The unemployment rate held steady at 5%. The U-6 rate, which includes discouraged workers, rose from 9.8% to 9.9%.
These are the changes to employment that have occurred since November of 2014:

  • The civilian labor force has increased by +899,000 and is now 157,301,000 (+0.57%).
  • The number of employed has risen from 147,331,000 to 149,364,000, an increase of +2,033,000 (+1.38%).
  • The fact that the labor force is not increasing at the same rate as population keeping the unemployment rate at levels typically experienced in healthier economies, sending a flawed signal of health to the markets. The unemployment rate has fallen from 5.8% to 5.0%.
  • The labor participation rate has fallen from 62.9% to 62.5%, and is the lowest since the late 1970s.
  • The employment-to-population ratio is also low, at 59.2%, and has improved only slightly to 59.3% since last year.
  • The number of unemployed has decreased from 9,071,000 to 7,937,000, a decrease of -1,134,000 (-12.5%); this is good news, but many of these workers have exited the workforce.
  • The number of workers no longer in the labor force is now 94,446,000, an increase of +2,004,000. This number is often cited by economic critics because of its sheer size, but it includes newly retired and others who have completed their work careers for other reasons. Many of these workers would return to the workforce if their circumstances change or if the economy was stronger.
  • The number of workers who are part time for economic reasons has decreased by -765,000 and is now 6,086.000. These include workers whose hours have been cut because of slow work conditions.
  • The number of part time workers who have those hours for noneconomic reasons (such as family situations or attending school) has increased from 19,971,000 to 20,157,000, and increase of +186,000.
  • The number of full time workers has increased since last year by +2,520,000. This is larger than the increase in the number of total workers since the last year. The number has stagnated since August, up only +3,000, and is at 122,027,000. It is up only by +152,000 in the eight years since the start of the recession. That's an annual average increase in full time workers of +19,000.
  • If the number of full time workers had grown by 0.5% per year, a little more than half of the population growth rate, the number of full time workers would be in the range of 126,835,000. This cautious back-of-the-envelope calculation indicates that the economy is short about -4,800,000 full time jobs.

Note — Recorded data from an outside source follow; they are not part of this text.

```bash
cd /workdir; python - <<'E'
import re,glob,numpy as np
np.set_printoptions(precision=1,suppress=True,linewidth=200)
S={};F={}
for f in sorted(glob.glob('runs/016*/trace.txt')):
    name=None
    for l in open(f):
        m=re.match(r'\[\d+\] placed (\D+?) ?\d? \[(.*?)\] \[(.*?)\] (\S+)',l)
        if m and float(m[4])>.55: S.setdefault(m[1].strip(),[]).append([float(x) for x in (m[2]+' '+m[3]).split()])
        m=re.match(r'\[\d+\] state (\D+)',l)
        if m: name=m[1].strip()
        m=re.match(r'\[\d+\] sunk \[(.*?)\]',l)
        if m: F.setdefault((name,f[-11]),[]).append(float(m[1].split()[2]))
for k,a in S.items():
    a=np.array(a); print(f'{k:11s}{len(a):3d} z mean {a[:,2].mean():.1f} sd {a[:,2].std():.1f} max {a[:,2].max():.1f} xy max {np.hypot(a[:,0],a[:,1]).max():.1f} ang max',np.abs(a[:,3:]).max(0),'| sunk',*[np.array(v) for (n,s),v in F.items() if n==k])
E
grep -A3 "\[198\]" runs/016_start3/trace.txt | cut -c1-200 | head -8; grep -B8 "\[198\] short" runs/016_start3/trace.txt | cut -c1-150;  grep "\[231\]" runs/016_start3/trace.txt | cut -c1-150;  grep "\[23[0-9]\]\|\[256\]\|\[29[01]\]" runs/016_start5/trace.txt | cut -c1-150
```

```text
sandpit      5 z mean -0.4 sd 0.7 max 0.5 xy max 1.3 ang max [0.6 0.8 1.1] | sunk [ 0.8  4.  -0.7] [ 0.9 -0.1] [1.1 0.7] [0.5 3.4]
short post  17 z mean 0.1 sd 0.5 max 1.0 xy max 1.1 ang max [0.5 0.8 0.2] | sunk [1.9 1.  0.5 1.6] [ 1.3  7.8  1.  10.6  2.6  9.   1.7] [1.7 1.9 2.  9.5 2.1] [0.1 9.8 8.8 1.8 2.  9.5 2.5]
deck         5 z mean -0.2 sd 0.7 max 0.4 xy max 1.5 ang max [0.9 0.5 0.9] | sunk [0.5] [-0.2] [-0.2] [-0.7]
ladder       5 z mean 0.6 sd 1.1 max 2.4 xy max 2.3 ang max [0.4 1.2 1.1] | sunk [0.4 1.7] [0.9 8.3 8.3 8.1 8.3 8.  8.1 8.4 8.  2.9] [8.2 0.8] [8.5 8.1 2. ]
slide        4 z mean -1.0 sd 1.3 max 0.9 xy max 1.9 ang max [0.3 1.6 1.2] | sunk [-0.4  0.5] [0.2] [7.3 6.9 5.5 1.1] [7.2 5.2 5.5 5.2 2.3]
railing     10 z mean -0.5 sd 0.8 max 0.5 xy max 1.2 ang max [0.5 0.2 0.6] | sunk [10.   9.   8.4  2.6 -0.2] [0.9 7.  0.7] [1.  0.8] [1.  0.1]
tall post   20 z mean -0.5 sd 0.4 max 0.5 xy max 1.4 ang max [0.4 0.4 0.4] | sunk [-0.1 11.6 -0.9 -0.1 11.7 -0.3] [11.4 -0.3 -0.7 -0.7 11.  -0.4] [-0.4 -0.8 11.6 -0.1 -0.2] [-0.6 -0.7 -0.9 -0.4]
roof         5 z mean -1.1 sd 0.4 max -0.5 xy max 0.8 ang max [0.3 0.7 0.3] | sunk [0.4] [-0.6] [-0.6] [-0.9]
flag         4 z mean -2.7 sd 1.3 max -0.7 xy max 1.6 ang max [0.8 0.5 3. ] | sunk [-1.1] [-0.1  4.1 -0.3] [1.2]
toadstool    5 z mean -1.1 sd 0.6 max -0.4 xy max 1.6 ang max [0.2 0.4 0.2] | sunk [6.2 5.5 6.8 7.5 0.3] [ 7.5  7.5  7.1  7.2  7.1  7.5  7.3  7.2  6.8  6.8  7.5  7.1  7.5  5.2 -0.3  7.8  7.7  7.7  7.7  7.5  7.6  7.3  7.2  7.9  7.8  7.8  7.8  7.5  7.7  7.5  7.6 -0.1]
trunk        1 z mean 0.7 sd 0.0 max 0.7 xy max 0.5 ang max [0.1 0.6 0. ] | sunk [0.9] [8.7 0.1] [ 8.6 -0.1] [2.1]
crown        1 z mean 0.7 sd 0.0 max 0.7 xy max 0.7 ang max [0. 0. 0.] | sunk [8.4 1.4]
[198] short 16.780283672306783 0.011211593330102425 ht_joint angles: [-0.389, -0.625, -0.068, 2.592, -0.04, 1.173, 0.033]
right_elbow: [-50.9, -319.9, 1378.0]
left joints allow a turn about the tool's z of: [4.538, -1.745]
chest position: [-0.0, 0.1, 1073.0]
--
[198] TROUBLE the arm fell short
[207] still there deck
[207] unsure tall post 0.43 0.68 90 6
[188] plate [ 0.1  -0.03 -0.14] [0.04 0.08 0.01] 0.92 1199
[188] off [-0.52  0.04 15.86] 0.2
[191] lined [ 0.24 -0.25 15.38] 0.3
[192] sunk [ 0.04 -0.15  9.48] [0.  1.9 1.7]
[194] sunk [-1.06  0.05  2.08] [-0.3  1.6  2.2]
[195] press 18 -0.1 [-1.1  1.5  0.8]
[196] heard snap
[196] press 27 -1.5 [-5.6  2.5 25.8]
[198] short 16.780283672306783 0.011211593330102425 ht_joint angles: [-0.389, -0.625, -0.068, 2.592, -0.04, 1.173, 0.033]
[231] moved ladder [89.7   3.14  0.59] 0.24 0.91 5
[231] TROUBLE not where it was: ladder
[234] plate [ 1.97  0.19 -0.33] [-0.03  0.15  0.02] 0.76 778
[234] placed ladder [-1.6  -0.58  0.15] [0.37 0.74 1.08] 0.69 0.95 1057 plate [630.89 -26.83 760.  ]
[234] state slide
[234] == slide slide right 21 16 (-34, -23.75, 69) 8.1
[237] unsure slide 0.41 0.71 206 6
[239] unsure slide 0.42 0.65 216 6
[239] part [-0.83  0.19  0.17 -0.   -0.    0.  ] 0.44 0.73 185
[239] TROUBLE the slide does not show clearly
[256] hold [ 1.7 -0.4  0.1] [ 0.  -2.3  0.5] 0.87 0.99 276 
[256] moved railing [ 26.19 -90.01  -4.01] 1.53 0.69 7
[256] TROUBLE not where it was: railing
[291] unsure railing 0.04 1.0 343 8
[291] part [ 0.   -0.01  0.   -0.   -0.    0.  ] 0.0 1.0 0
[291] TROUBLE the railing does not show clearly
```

Commercial Printing Shipments Rise (Again)
Printing industry employment is continuing to decline while shipments are rising. This has led to an increase to a historical high in the key metric of shipments per employee.
Commercial printing had its seventeen month of current dollar increases, and is growing at a rate faster than real GDP. Let's hope the Commerce Department estimates are correct (we'll find out in May). On an inflation adjusted basis, it's 16 out of 17 months, and the month that it did not exceed the prior year was by such a small amount it's worth ignoring and giving the industry a Mulligan.

On an inflation-adjusted basis the industry has not had this kind of streak since the mid-1990s. On a current dollar basis, the average monthly growth rate has been +3.3% during this period, and +2.5% after adjusting for inflation. This is in line with GDP growth and depending on the quarter, exceeds it.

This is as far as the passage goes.